3 · To examine then all the views held about happiness is superfluous, for children, sick people, and the insane all have views, but no sane person would [30] dispute over them; for such persons need not argument but years in which they may change, or else medical or political correction—for medicine, no less than whipping, is a correction. Similarly we have not to consider the views of the multitude (for they talk without consideration about almost everything, and most about happiness); [1215a1] for it is absurd to apply argument to those who need not argument but experience. But since every study has its special problems, evidently there are such relating to the best life and best existence; it is well to examine these opinions, for a [5] disputant’s refutation of what is opposed to his arguments is a demonstration of the argument itself.

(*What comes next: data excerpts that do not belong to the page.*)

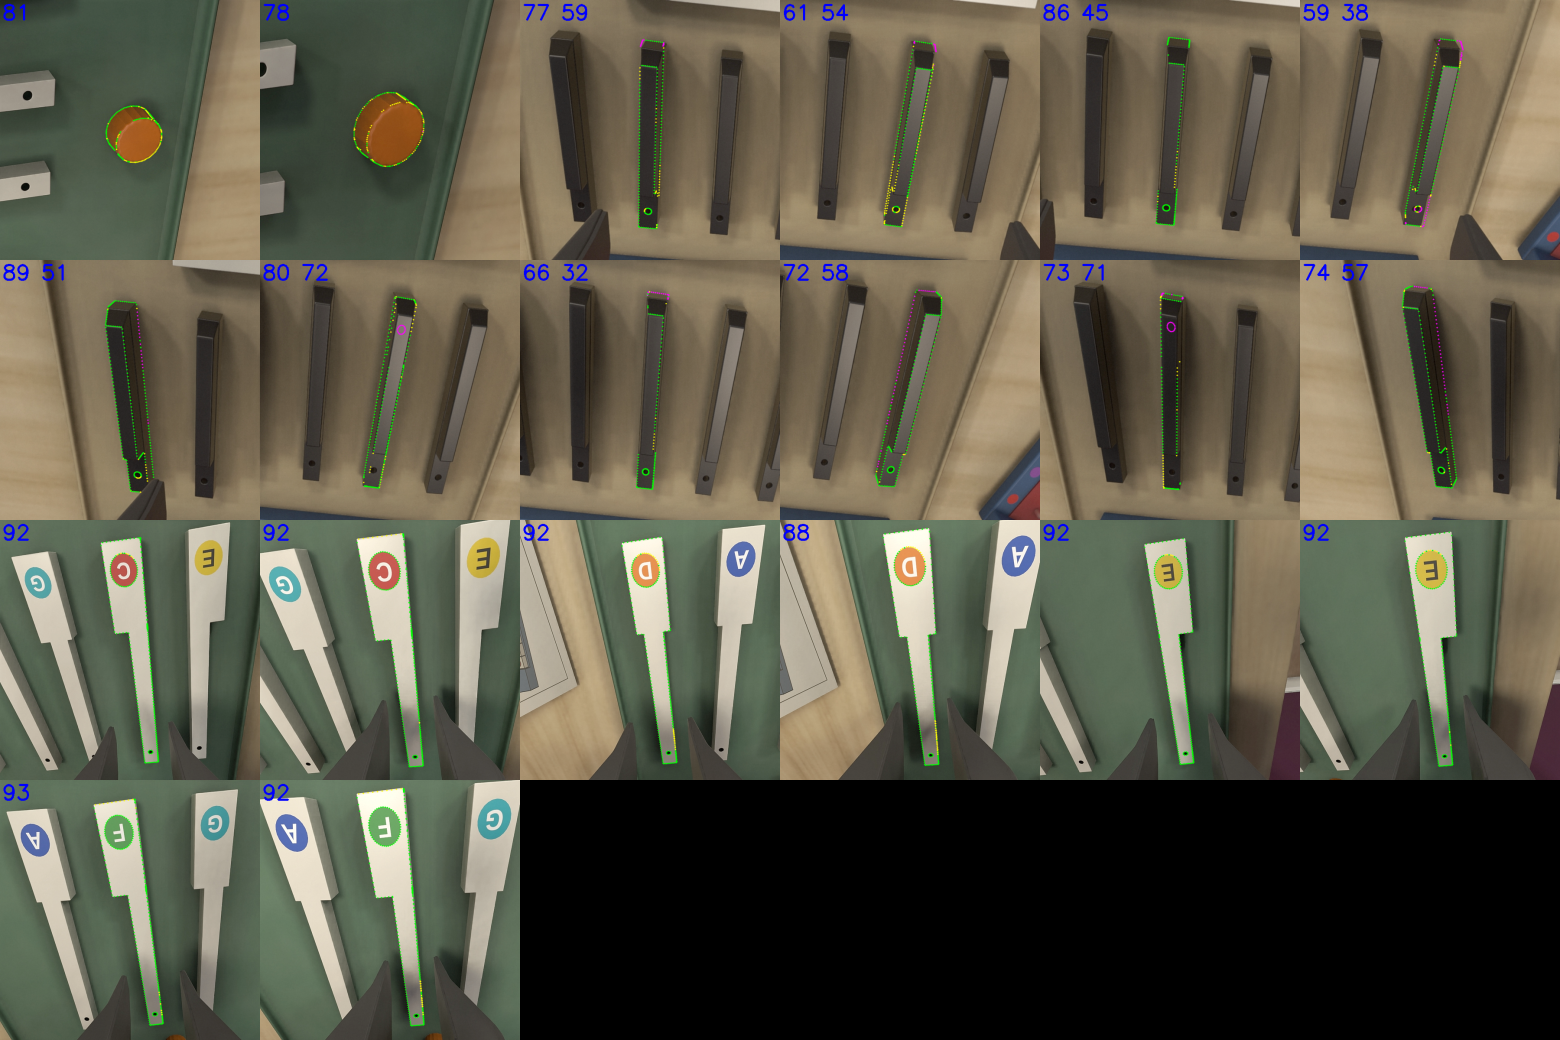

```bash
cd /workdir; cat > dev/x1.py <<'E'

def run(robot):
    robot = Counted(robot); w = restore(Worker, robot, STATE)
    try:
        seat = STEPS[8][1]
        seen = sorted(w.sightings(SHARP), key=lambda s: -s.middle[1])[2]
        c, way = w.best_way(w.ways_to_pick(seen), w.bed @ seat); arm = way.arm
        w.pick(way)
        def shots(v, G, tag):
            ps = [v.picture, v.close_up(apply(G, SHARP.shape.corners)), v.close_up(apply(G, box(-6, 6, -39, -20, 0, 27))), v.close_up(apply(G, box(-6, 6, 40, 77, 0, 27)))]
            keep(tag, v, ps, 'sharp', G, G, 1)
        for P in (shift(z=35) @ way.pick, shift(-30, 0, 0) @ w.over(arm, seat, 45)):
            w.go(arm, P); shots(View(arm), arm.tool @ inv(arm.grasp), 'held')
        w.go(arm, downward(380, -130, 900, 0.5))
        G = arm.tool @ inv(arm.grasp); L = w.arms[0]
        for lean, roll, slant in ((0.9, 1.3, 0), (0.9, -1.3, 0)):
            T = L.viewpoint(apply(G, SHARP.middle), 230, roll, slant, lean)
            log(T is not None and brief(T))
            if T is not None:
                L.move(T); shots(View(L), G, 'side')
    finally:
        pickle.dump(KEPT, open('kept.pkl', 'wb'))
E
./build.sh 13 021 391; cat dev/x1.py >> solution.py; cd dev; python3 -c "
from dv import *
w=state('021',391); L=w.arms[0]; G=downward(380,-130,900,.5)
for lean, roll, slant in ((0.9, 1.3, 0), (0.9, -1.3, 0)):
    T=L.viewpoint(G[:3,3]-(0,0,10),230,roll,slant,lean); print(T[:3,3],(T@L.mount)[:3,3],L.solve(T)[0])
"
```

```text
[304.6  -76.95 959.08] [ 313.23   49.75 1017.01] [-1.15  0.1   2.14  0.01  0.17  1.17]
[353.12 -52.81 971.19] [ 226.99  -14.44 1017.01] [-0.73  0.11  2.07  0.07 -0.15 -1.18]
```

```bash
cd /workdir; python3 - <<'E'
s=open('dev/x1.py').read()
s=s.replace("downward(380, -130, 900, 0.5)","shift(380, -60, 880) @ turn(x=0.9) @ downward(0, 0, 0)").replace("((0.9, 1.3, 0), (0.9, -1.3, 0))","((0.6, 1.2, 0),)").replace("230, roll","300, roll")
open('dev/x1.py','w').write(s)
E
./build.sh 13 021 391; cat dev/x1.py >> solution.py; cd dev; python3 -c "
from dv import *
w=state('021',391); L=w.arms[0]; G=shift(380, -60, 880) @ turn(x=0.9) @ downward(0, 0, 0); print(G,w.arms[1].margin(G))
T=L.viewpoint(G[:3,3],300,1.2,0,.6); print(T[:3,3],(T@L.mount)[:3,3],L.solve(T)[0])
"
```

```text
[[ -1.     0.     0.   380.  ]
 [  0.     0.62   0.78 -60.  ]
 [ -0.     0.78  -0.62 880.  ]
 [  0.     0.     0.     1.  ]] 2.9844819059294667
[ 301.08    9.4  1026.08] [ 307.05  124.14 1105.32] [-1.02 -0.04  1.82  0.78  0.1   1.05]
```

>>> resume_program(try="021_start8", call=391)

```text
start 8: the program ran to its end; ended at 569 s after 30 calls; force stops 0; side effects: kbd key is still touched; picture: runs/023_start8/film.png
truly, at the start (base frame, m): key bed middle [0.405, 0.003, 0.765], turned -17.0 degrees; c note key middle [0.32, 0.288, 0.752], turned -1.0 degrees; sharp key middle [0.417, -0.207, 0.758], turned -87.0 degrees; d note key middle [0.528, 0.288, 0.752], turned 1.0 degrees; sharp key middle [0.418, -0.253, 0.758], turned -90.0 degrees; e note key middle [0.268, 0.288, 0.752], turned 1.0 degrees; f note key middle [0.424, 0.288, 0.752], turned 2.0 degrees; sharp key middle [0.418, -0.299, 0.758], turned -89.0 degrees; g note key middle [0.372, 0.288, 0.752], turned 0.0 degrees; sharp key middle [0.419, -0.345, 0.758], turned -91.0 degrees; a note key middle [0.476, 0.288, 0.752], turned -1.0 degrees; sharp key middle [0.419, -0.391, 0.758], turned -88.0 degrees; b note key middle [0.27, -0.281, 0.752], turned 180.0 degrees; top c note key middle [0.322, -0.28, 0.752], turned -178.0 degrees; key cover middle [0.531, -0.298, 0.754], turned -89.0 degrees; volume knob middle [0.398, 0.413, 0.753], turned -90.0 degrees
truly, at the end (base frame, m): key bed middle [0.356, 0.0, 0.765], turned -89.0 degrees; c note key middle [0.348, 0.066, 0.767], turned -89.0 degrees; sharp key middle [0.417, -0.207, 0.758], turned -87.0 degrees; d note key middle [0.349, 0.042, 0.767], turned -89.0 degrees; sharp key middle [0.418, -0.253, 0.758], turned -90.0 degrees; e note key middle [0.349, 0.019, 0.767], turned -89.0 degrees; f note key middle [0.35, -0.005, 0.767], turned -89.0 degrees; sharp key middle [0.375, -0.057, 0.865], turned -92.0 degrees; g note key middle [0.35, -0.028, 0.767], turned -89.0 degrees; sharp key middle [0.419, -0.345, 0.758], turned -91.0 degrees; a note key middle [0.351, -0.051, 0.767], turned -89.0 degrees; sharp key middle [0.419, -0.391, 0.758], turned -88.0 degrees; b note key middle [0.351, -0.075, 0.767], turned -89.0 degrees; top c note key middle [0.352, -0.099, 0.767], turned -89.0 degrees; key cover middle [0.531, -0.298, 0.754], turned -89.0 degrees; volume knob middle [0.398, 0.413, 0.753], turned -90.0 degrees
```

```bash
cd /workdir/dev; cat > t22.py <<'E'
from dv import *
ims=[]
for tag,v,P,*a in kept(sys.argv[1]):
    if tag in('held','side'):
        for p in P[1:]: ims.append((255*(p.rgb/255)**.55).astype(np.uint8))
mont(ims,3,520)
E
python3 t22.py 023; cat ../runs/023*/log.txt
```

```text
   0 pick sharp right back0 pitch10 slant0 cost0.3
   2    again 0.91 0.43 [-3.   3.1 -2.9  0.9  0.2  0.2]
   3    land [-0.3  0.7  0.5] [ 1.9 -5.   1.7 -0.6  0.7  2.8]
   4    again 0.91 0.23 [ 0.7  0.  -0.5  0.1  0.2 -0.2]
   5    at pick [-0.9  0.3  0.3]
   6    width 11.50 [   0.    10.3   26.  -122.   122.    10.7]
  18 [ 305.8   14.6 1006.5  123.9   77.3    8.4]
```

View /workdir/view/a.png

Further, it is proper not to neglect these considerations, especially with a view to that at which all inquiry should be directed, viz. the causes that enable us to share in the good and noble life—if any one finds it invidious to call it the blessed [10] life—and with a view to the hope we may have of attaining each good. For if the good life consists in what is due to fortune or nature, it would be something that many cannot hope for, since its acquisition is not in their power, nor attainable by their care or activity; but if it depends on the individual and his personal acts being [15] of a certain character, then the supreme good would be both more general and more divine, more general because more would be able to possess it, more divine because happiness would then be the prize offered to those who make themselves and their acts of a certain character.